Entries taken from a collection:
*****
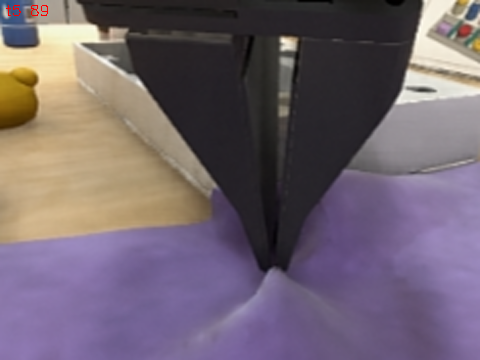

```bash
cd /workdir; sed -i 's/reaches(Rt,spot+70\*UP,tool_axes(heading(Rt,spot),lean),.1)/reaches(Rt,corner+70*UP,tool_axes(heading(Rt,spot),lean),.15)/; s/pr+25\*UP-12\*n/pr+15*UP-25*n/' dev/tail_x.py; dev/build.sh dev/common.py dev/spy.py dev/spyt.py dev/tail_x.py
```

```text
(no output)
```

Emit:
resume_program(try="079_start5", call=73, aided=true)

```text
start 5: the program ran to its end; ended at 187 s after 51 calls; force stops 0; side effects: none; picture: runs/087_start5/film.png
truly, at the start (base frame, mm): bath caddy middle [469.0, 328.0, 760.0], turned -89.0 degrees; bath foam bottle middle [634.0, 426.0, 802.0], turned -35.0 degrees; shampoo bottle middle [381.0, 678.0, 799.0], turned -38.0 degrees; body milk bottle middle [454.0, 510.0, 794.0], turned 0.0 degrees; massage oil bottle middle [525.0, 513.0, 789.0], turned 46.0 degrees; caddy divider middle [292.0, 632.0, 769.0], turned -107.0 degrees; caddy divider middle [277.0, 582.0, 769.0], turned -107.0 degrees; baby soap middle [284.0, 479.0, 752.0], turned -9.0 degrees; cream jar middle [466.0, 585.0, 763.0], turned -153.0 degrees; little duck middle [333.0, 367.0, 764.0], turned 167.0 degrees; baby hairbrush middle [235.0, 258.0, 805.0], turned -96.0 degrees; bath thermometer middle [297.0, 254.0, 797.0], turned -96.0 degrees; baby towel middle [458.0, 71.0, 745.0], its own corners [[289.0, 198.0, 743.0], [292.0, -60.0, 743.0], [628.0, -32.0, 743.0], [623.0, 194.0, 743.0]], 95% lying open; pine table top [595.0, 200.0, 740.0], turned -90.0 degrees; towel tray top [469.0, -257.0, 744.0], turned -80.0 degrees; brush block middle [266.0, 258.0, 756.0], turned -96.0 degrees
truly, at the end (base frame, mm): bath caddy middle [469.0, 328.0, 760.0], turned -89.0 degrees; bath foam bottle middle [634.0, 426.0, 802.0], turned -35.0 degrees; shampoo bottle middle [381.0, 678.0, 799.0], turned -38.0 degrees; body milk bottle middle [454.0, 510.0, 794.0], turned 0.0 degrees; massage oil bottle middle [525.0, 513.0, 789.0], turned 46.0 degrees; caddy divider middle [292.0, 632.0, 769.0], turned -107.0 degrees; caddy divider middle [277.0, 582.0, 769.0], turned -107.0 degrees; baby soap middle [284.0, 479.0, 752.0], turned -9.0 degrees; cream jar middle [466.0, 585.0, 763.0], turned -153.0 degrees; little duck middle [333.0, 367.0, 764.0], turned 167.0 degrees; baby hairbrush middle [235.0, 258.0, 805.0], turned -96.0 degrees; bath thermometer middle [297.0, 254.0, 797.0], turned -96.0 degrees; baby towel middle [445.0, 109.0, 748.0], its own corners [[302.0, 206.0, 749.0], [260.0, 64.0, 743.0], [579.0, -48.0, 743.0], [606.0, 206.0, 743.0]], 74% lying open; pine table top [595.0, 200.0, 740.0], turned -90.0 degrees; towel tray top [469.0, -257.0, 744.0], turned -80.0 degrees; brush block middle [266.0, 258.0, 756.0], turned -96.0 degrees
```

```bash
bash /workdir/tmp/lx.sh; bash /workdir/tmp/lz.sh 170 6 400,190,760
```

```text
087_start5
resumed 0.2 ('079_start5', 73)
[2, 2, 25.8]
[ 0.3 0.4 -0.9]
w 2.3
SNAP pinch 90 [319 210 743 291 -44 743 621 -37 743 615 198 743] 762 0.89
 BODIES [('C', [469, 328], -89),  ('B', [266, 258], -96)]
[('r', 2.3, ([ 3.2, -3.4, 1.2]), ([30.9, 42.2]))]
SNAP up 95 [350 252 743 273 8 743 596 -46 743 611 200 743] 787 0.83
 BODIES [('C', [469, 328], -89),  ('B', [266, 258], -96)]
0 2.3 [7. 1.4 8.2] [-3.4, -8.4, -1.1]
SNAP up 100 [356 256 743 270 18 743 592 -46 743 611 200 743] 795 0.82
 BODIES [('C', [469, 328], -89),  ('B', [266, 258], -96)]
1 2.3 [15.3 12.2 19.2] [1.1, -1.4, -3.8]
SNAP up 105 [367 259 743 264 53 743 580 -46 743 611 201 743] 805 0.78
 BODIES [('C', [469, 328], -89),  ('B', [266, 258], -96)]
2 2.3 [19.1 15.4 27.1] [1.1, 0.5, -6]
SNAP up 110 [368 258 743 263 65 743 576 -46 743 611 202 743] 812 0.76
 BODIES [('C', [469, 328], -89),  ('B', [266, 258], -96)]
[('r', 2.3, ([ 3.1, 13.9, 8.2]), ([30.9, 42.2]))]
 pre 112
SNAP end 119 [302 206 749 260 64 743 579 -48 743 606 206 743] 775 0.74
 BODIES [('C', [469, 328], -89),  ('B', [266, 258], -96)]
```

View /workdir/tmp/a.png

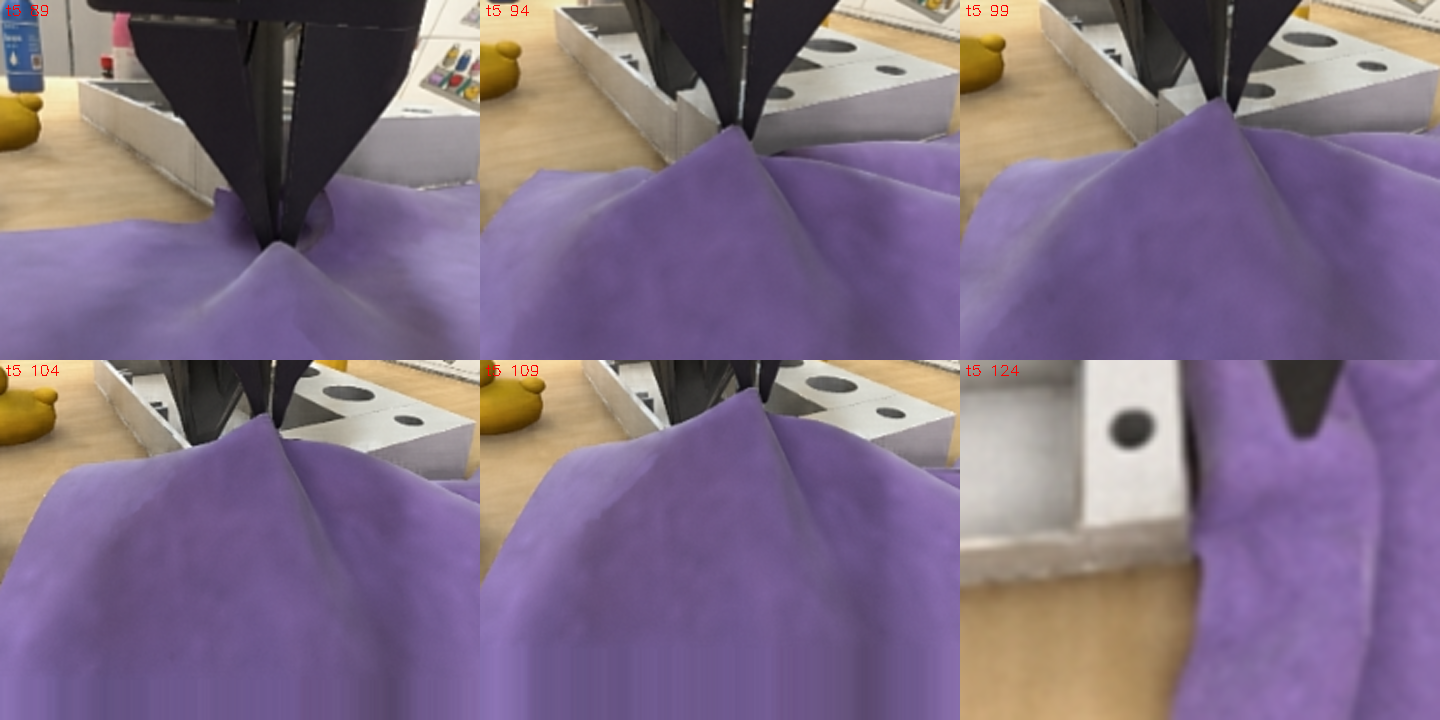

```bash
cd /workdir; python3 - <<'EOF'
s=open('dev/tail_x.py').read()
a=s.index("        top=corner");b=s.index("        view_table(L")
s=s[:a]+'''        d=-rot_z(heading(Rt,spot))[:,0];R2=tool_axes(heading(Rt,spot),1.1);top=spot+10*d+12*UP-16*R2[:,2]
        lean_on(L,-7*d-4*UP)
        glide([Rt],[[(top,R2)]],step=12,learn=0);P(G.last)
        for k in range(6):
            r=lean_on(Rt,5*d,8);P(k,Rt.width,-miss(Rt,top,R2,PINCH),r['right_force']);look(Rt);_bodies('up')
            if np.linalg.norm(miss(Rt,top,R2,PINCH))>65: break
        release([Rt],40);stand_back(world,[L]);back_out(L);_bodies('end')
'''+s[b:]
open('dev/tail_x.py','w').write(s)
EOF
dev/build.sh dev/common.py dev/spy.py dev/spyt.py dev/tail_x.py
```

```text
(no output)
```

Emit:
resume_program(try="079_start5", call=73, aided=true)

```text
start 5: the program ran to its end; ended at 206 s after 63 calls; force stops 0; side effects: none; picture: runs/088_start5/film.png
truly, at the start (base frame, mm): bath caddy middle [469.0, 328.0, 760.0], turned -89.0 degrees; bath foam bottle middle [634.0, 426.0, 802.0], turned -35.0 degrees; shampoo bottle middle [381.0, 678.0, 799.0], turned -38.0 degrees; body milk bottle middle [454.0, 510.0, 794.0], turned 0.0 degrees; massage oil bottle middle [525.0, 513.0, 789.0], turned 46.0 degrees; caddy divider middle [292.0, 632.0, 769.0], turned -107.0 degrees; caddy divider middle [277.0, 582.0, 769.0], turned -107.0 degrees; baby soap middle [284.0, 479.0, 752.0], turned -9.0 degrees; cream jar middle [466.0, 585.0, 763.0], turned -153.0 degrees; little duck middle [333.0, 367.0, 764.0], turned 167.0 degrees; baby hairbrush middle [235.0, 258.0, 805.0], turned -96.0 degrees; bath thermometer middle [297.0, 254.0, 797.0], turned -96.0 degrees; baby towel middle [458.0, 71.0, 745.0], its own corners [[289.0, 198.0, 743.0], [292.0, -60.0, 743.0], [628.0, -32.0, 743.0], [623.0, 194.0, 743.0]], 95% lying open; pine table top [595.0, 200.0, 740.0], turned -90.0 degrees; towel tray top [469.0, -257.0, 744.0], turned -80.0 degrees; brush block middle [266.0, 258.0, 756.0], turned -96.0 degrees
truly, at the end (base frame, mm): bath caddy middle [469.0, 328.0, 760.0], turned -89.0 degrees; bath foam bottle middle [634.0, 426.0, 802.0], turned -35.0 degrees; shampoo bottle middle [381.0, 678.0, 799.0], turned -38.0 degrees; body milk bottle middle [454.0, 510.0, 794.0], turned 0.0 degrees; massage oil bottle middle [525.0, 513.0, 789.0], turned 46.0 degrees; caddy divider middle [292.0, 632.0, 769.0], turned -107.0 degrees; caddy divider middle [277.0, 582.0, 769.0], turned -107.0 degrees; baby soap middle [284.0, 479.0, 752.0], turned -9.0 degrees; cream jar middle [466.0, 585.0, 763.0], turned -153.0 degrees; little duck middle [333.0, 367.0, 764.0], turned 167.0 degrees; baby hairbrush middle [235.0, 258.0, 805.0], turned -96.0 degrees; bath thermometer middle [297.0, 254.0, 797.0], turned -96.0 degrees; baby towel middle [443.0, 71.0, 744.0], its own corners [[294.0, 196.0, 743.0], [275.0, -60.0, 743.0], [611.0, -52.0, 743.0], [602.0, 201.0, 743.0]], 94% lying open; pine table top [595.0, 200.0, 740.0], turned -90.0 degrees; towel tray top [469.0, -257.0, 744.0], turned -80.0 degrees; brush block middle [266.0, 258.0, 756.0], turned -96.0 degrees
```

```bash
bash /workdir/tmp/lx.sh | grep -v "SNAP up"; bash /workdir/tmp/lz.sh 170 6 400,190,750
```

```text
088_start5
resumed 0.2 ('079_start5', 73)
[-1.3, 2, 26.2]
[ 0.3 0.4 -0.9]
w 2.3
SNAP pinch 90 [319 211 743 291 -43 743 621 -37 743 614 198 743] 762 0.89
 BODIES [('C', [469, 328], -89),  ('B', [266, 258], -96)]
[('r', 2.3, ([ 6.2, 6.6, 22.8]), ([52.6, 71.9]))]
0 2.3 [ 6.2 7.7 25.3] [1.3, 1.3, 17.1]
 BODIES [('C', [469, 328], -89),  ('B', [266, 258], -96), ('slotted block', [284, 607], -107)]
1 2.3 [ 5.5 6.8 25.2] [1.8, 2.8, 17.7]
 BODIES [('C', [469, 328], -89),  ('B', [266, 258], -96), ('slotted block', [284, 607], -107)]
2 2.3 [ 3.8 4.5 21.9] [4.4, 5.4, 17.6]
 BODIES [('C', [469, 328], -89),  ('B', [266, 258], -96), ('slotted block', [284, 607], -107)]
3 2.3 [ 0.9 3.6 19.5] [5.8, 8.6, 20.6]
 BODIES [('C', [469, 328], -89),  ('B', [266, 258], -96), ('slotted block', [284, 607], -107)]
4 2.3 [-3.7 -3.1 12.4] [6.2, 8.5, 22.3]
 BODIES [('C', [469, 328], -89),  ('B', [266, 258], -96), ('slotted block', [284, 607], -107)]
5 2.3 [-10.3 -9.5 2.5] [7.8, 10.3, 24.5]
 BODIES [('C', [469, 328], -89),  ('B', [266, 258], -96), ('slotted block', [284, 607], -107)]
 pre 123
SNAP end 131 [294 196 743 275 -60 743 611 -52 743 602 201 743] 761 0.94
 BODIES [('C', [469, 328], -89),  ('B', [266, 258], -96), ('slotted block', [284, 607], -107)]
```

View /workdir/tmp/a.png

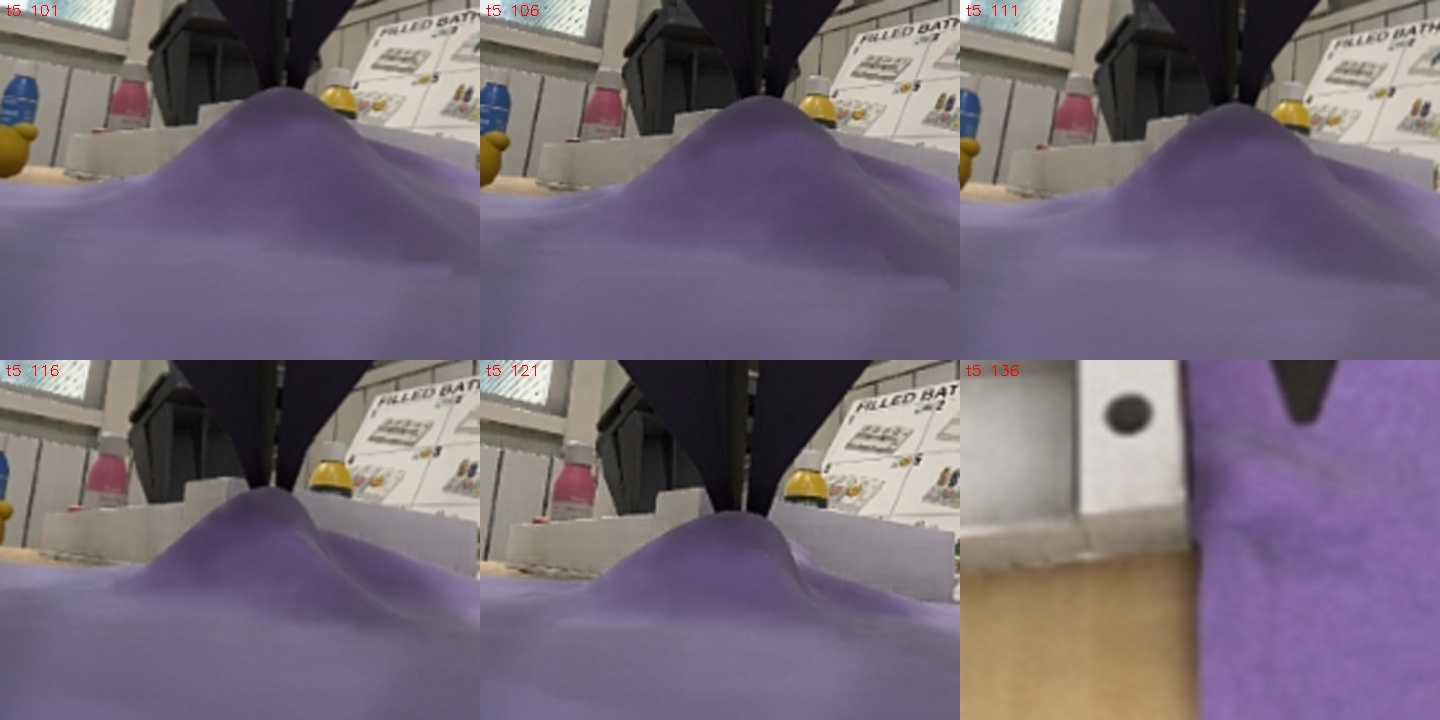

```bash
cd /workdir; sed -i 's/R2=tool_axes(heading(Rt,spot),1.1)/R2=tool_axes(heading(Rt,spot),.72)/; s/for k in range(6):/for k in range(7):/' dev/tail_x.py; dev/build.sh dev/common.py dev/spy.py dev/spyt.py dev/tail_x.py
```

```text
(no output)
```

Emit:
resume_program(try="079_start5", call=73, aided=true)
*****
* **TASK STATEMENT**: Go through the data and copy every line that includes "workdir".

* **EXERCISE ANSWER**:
cd /workdir; sed -i 's/reaches(Rt,spot+70\*UP,tool_axes(heading(Rt,spot),lean),.1)/reaches(Rt,corner+70*UP,tool_axes(heading(Rt,spot),lean),.15)/; s/pr+25\*UP-12\*n/pr+15*UP-25*n/' dev/tail_x.py; dev/build.sh dev/common.py dev/spy.py dev/spyt.py dev/tail_x.py
bash /workdir/tmp/lx.sh; bash /workdir/tmp/lz.sh 170 6 400,190,760
View /workdir/tmp/a.png
cd /workdir; python3 - <<'EOF'
bash /workdir/tmp/lx.sh | grep -v "SNAP up"; bash /workdir/tmp/lz.sh 170 6 400,190,750
View /workdir/tmp/a.png
cd /workdir; sed -i 's/R2=tool_axes(heading(Rt,spot),1.1)/R2=tool_axes(heading(Rt,spot),.72)/; s/for k in range(6):/for k in range(7):/' dev/tail_x.py; dev/build.sh dev/common.py dev/spy.py dev/spyt.py dev/tail_x.py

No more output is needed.